АПЕКСИМОВА: Ну, вот я была настолько занята работой и учебой… Да, это все происходило, где-то мы это все видели, слышали, что это происходит. Но это, честно говоря, абсолютно не интересовало, не волновало, потому что я после первого курса сразу работала… То есть уже студенткой Школы-студии работала в "Табакерке" артисткой. И как-то я была очень занята этим, этим и этим, и карьерой, и профессией. И потом я славно перешла, закончив Школу-студию, во МХАТ, и там сразу начала работать. Поэтому, да, все эти развалы я помню, я помню, что мой муж на то время ходил даже к Белому дому, они там что- то воевали, защищали.

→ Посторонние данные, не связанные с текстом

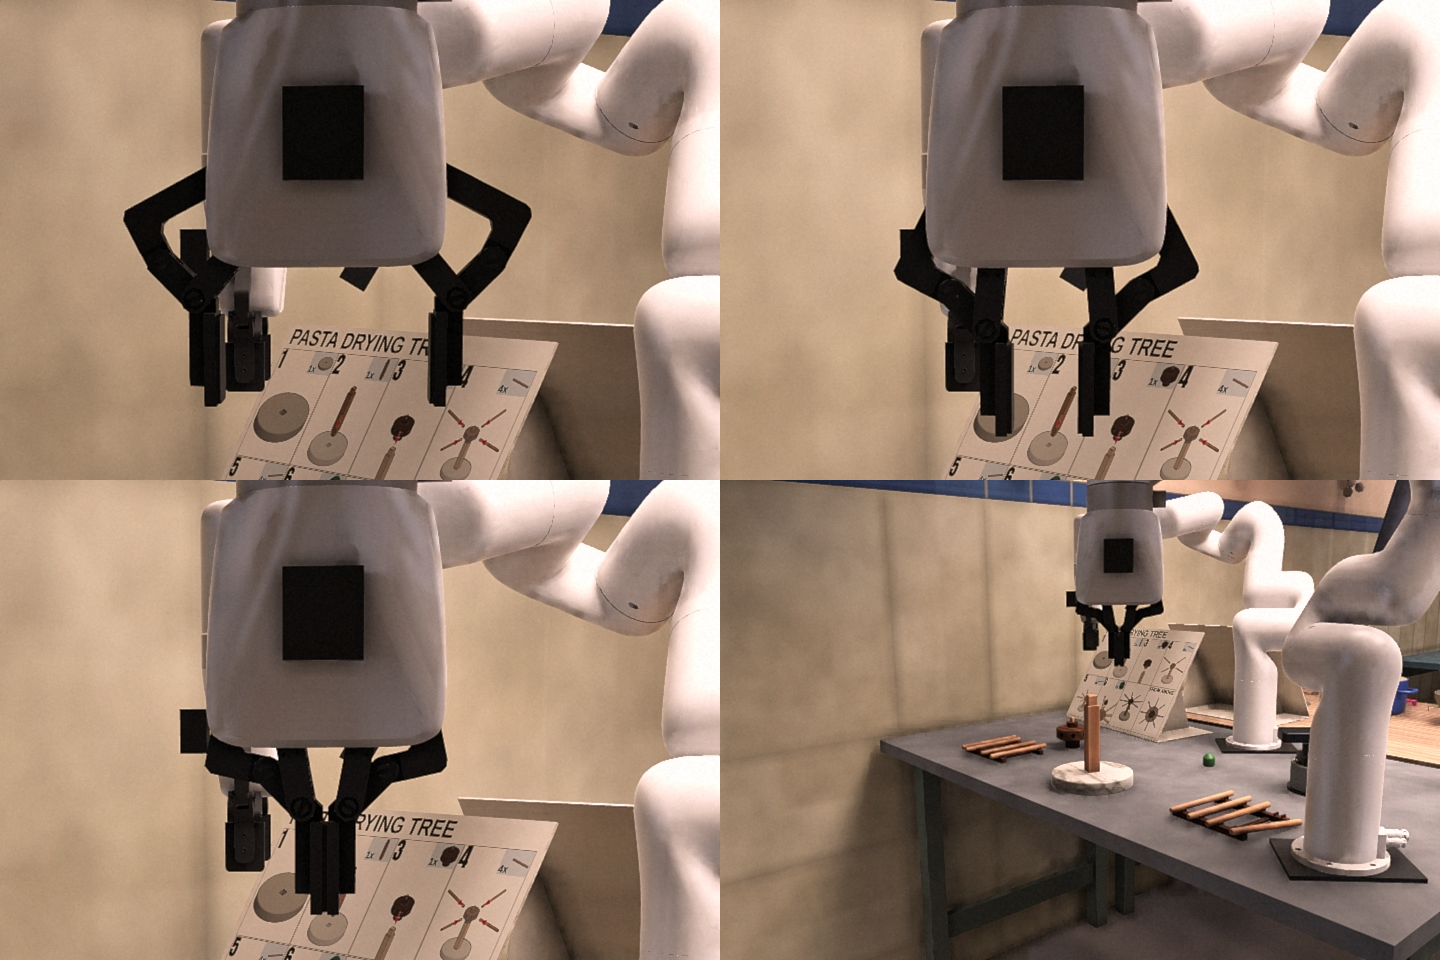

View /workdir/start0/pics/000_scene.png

КОКОРЕКИНА: А вот интересно, а ты не разделяла вот этой его политической активности?

АПЕКСИМОВА: Это не политическая была активность абсолютно. Это была такая…

МИРИМАНО: За компанию.

АПЕКСИМОВА: За компанию молодежную: а, а, что-то не то делают, но надо вперед, надо идти и защищать!

МИРИМАНОВ: "Кто свидетель?" – "Я свидетель! Что случилось?"

АПЕКСИМОВА: Ну, да, наверное, из этой серии. Конечно, не так, не настолько примитивно, но…

КОКОРЕКИНА: Но ты производишь впечатление такой женщины рисковой, готовой к каким-то решительным, достаточно экстремальным поступкам. А почему тебе не захотелось с молодежью встать у этого дома?

АПЕКСИМОВА: Во-первых, я играла в это время спектакль.

КОКОРЕКИНА: А! Это, естественно, важнее.

АПЕКСИМОВА: И потом, честно говоря, я рисковая, но не до такой степени, чтобы стоять у Белого дома. Я никогда не интересовалась политикой, как бы ни стыдно сейчас это звучало. Но мне как-то…

МИРИМАНОВ: Но в театре рисковее вообще.

АПЕКСИМОВА: В театре – да. У меня другой экстрим, абсолютно. И я нет, я не за это. Я не за кипишь вместе со всеми. Вот когда говорят "Идем!", – я всегда иду как бы против течения. Вот. Поэтому я не помню, когда это все случилось. Но это происходило. Я помню эти заказы в театре, у меня через это все я помню. Заказы. Я помню мешки с картошкой во МХАТе выдавали по блату к Новому году. Особо отличившимся продавали мешки с картошкой. Я помню, мы сдавали пустые бутылки для того, чтобы их наполнить полными. То есть две пустые на одну полную бутылку. Это все перед Новым годом, это все во МХАТе, это был большой праздник.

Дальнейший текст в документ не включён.